Ruya Foundation
- Formation: January 1, 2012; 14 years ago
- Founder: Tamara Chalabi, Reem Shather-Kubba, Shwan Ibrahim Taha
- Founded at: Baghdad, Iraq
- Type: Non-profit organization, Non-governmental organization
- Purpose: Promote contemporary culture and art in Iraq
- Location: Baghdad, Iraq;
- Coordinates: 33°18′55″N 44°21′58″E﻿ / ﻿33.3152°N 44.3661°E
- Region served: Iraq
- Products: Art exhibitions, publications, artist support
- Methods: Exhibitions, publications, artist collaborations
- Fields: Contemporary culture, art
- Official language: Arabic, English
- Chair: Tamara Chalabi
- Website: Official Website

= Ruya Foundation =

Iraqi non-profit organization promoting contemporary art

The Ruya Foundation, or Ruya Foundation for Contemporary Culture in Iraq, is an Iraqi registered not-for-profit, non-governmental organization. Founded in 2012, Ruya Foundation's board is made up of Tamara Chalabi (chair), Reem Shather-Kubba, and Shwan Ibrahim Taha.

== Exhibitions ==
Ruya Foundation's exhibition programme comprises work by Iraqi artists in a variety of media: sculpture, painting, installation, video and photography. The organisation does not have a permanent collection, but a revolving exhibition programme onsite at its Ruya Shop location on Mutanabbi Street, Baghdad.
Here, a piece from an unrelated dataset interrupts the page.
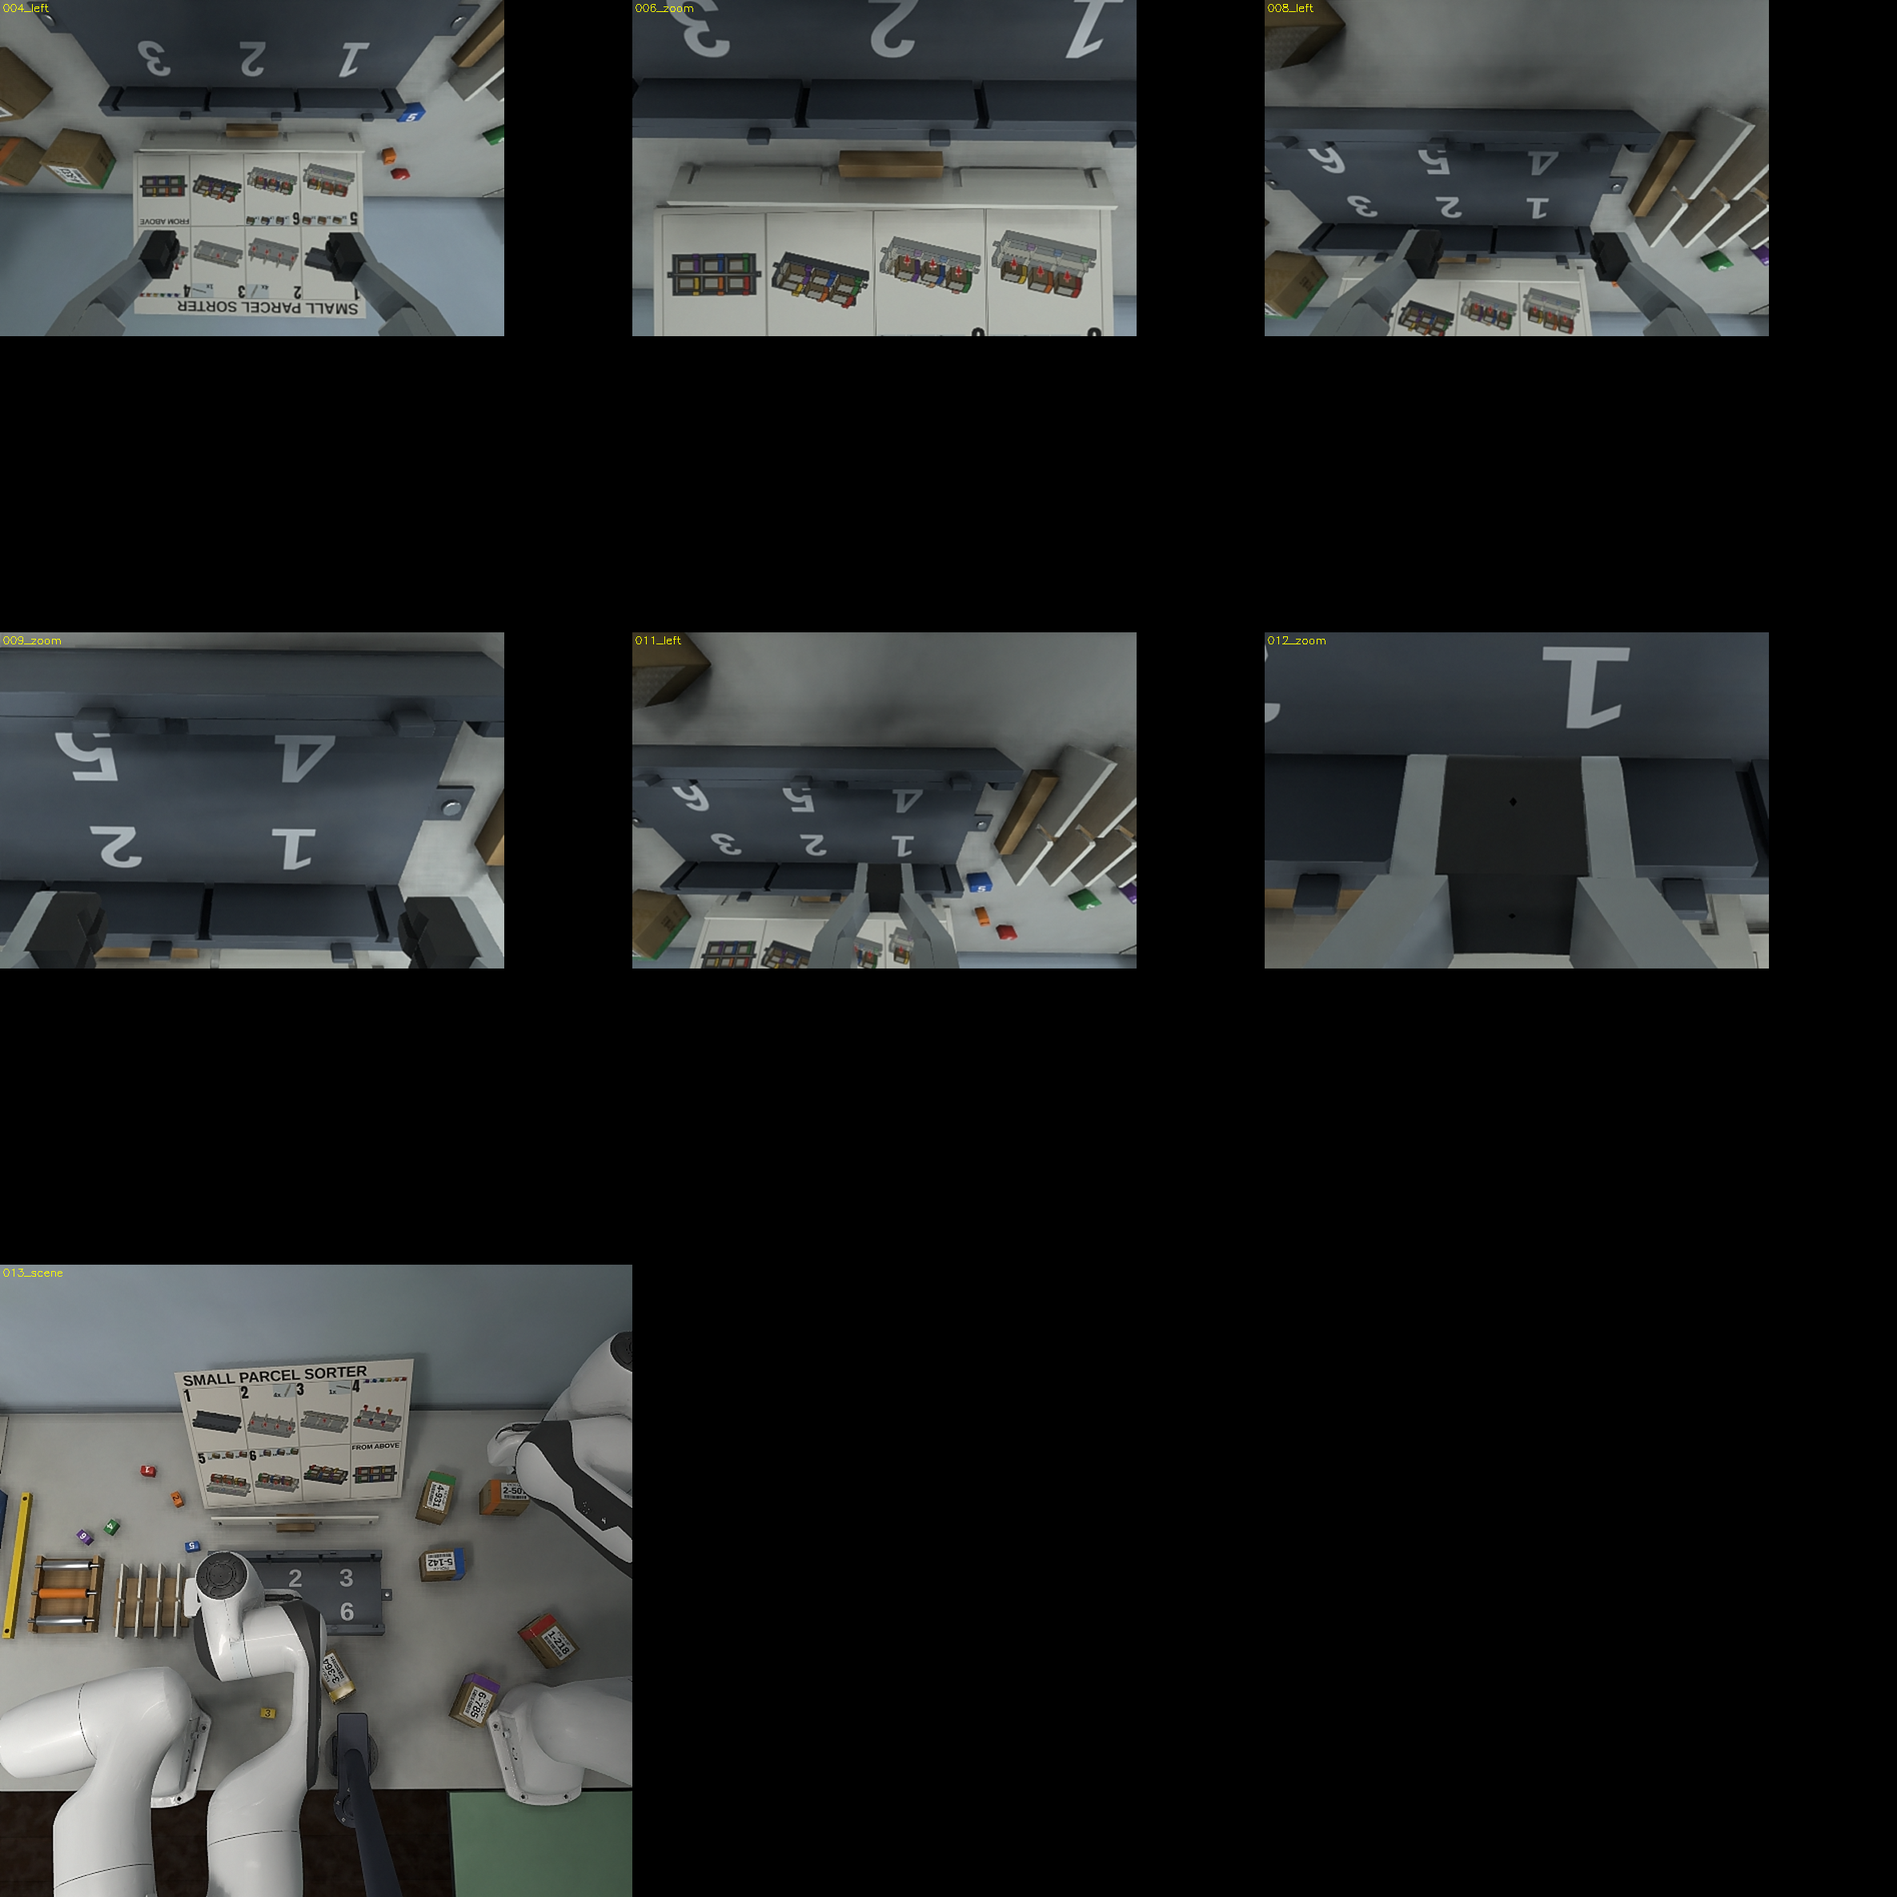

| Date | Exhibition | Artists |
|---|---|---|
| 2013 | Welcome to Iraq, curated by Jonathan Watkins | Abdul Raheem Yassir (b. 1951), Akeel Khreef (b. 1979), Ali Samiaa (b. 1980), Bassim Al-Shaker (b. 1986), Cheeman Ismaeel (b. 1966), Furat al Jamil (b. 1965), Hareth Alhomaam (b. 1987), Jamal Penjweny (b. 1981), Kadhim Nwir (b. 1967), Yaseen Wami (b. 1973), Hashim Taeeh |
| 2015 | Invisible Beauty, curated by Philippe Van Cauteren | Latif al-Ani, Akam Shex Hadi, Rabab Ghazoul, Salam Atta Sabri and Haider Jabbar. |
| 2017 | Archaic, curated by Tamara Chalabi and Paolo Colombo | Sherko Abbas, Sadik Kwaish Alfraji, Francis Alÿs, Ali Arkady, Luary Fadhil, Shakir Hassan Al Said, Nadine Hattom, Jawad Saleem, Sakar Sleman |
| 2019 | Fatherland: Serwan Baran, curated by Tamara Chalabi and Paolo Colombo | Serwan Baran (b. 1968) |

== Projects ==
Ruya Foundation maintains a database of Iraqi artists.

The Foundation has published Ruya Notebooks since 2017. A monograph on the work of Iraqi photographer Latif al-Ani which they co-published won the Historical Book Award at Les Rencontres d’Arles in 2017.

== RUYA MAPS ==
In 2018, Ruya Foundation launched a sister organisation, RUYA MAPS. The UK registered charity was established to address specific needs, identified by the Ruya Foundation whilst carrying out its unique work in Iraq, that were found to be applicable internationally. It is led by Tamara Chalabi and has a programme of exhibitions, commissions and publications.
RUYA MAPS hosted Venezuelan artist Pepe López's first solo in the UK, Crisálida, at Fitzrovia Chapel in 2017. They held an unofficial collateral exhibition at the 58th Venice Biennale, 'Heartbreak,' which featured artists from areas of conflict around the Mediterranean.